The probe into the 2020 explosion had been derailed for months by legal challenges as well resistance from factions.
The Lebanese judge investigating the deadly 2020 Beirut port explosion has unexpectedly resumed his inquiry, after a 13-month suspension due to political resistance to his attempts to interrogate top officials.
The move by Judge Tarek Bitar was reported on Monday by Lebanese media and several news agencies, who cited judicial officials. Bitar has issued new charges against eight senior and mid-ranking officials, setting dates for their questioning, the Reuters news agency reported, citing a judicial source.

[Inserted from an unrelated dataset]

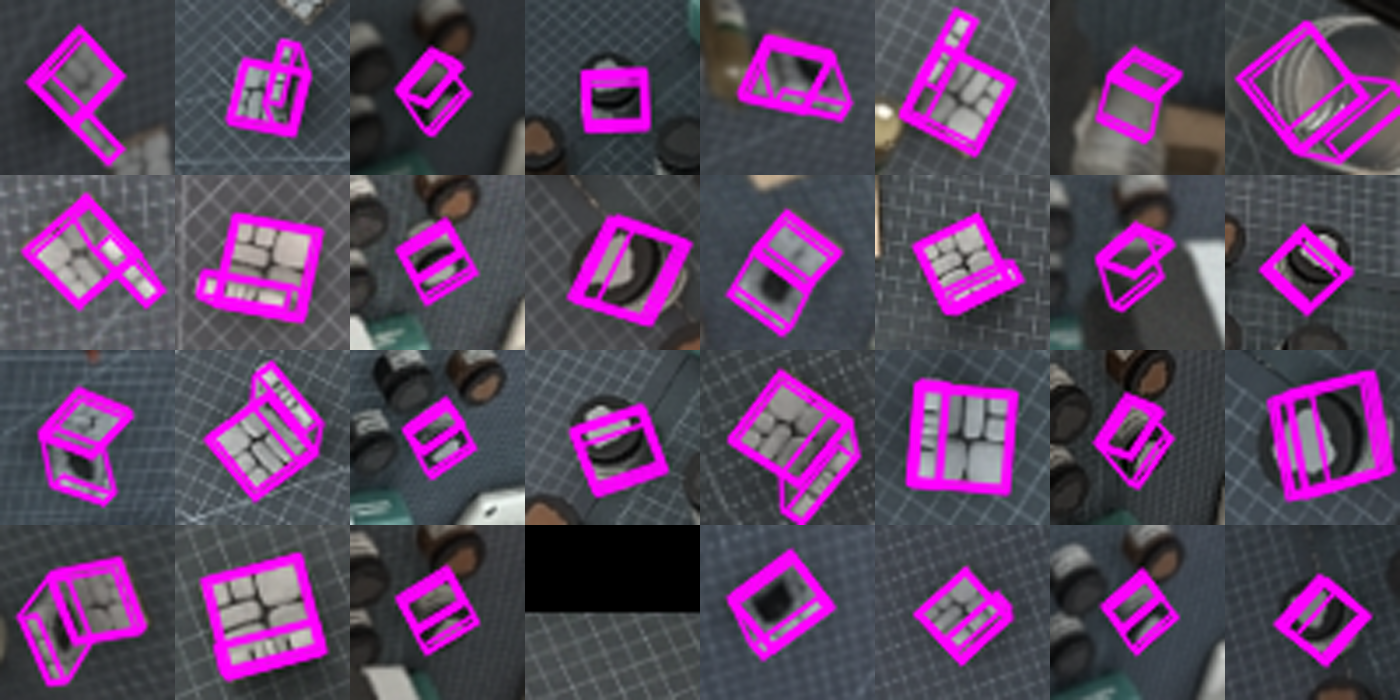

Bitar also ordered the release of five people detained since shortly after the blast – former port officials Michel Nahoul, Shafiq Merhi and Sami Hussein; a welder of Syrian origin, Ahmad Rajab; and a contractor, Salim Shebli.
The probe into the explosion that killed 218 people and damaged large areas of Beirut had been derailed since December 2021 by legal challenges as well as resistance from factions.
Politicians who Bitar sought to question, including Hezbollah allies, made dozens of legal challenges disputing his right to interrogate them and saying he had overstepped his powers.
The blast on August 4, 2020, one of history’s largest non-nuclear explosions, was caused by hundreds of tonnes of ammonium nitrate that had been left unloaded at the port in 2013, but no senior official has been held to account.
Despite the surprise decision, Bitar continues to face immense pressure, which lawyer and activist Nizar Saghieh said there was “no doubt” would persist “to halt his work”.
“Bitar is waging a battle against the policy of impunity” in Lebanon, Saghieh said.
In February 2021, Bitar’s predecessor as the lead judge was removed from the case after he had charged high-level politicians.
Parliament has refused to lift immunity granted to lawmakers, and Bitar’s requests to interrogate top security officials have been turned down.
Senior politicians Bitar sought to interrogate included members of Parliament Speaker Nabih Berri’s Amal Movement, an important Hezbollah ally, along with Hassan Diab – prime minister at the time of the blast – and top security official Major-General Abbas Ibrahim.
All of them, including former ministers Ali Hassan Khalil and Ghazi Zeaiter, have denied wrongdoing, and some say they have immunity from prosecution.
The interior ministry has also failed to execute arrest warrants issued by Bitar, further undermining his quest for accountability.
An anti-Bitar protest called by Hezbollah and its allies in October 2021 escalated into deadly violence.
The Lebanese judiciary, where appointments depend largely on political backing, has long been prone to political influence.
Many families of the blast victims, human rights organisations, and legal activists continue to back Bitar, saying he has set a precedent for accountability and justice in Lebanon.